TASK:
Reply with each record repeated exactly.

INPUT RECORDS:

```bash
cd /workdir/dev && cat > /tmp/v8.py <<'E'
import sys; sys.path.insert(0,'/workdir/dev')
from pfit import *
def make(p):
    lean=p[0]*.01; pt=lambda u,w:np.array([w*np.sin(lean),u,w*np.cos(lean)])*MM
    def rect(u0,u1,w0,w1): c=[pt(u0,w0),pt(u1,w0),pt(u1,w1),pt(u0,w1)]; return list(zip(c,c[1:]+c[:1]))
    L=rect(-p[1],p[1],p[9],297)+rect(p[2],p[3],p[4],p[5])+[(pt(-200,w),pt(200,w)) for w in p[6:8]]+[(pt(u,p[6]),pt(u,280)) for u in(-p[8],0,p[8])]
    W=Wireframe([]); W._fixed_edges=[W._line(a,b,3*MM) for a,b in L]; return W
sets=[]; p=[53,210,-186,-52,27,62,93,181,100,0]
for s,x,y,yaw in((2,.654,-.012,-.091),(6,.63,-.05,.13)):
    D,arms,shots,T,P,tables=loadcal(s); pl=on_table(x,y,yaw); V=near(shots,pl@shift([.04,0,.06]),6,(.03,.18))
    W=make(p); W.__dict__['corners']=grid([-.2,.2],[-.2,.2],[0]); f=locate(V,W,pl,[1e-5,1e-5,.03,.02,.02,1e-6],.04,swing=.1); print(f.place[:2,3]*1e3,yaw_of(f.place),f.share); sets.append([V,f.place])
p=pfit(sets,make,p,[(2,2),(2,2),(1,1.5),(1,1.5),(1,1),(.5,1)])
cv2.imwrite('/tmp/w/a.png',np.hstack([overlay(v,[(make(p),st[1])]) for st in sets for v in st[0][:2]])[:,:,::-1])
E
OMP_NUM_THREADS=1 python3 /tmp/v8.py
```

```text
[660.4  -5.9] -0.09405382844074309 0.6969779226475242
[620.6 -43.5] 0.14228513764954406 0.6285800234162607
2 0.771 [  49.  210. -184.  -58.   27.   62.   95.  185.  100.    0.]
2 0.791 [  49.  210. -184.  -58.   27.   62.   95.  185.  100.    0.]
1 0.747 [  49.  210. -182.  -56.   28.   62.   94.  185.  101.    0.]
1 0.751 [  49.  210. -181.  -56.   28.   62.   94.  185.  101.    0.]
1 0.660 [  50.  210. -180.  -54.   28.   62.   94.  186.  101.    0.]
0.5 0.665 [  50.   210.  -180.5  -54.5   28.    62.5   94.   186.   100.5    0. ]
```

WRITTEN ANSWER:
```bash
cd /workdir/dev && cat > /tmp/v8.py <<'E'
import sys; sys.path.insert(0,'/workdir/dev')
from pfit import *
def make(p):
    lean=p[0]*.01; pt=lambda u,w:np.array([w*np.sin(lean),u,w*np.cos(lean)])*MM
    def rect(u0,u1,w0,w1): c=[pt(u0,w0),pt(u1,w0),pt(u1,w1),pt(u0,w1)]; return list(zip(c,c[1:]+c[:1]))
    L=rect(-p[1],p[1],p[9],297)+rect(p[2],p[3],p[4],p[5])+[(pt(-200,w),pt(200,w)) for w in p[6:8]]+[(pt(u,p[6]),pt(u,280)) for u in(-p[8],0,p[8])]
    W=Wireframe([]); W._fixed_edges=[W._line(a,b,3*MM) for a,b in L]; return W
sets=[]; p=[53,210,-186,-52,27,62,93,181,100,0]
for s,x,y,yaw in((2,.654,-.012,-.091),(6,.63,-.05,.13)):
    D,arms,shots,T,P,tables=loadcal(s); pl=on_table(x,y,yaw); V=near(shots,pl@shift([.04,0,.06]),6,(.03,.18))
    W=make(p); W.__dict__['corners']=grid([-.2,.2],[-.2,.2],[0]); f=locate(V,W,pl,[1e-5,1e-5,.03,.02,.02,1e-6],.04,swing=.1); print(f.place[:2,3]*1e3,yaw_of(f.place),f.share); sets.append([V,f.place])
p=pfit(sets,make,p,[(2,2),(2,2),(1,1.5),(1,1.5),(1,1),(.5,1)])
cv2.imwrite('/tmp/w/a.png',np.hstack([overlay(v,[(make(p),st[1])]) for st in sets for v in st[0][:2]])[:,:,::-1])
E
OMP_NUM_THREADS=1 python3 /tmp/v8.py
```

```text
[660.4  -5.9] -0.09405382844074309 0.6969779226475242
[620.6 -43.5] 0.14228513764954406 0.6285800234162607
2 0.771 [  49.  210. -184.  -58.   27.   62.   95.  185.  100.    0.]
2 0.791 [  49.  210. -184.  -58.   27.   62.   95.  185.  100.    0.]
1 0.747 [  49.  210. -182.  -56.   28.   62.   94.  185.  101.    0.]
1 0.751 [  49.  210. -181.  -56.   28.   62.   94.  185.  101.    0.]
1 0.660 [  50.  210. -180.  -54.   28.   62.   94.  186.  101.    0.]
0.5 0.665 [  50.   210.  -180.5  -54.5   28.    62.5   94.   186.   100.5    0. ]
```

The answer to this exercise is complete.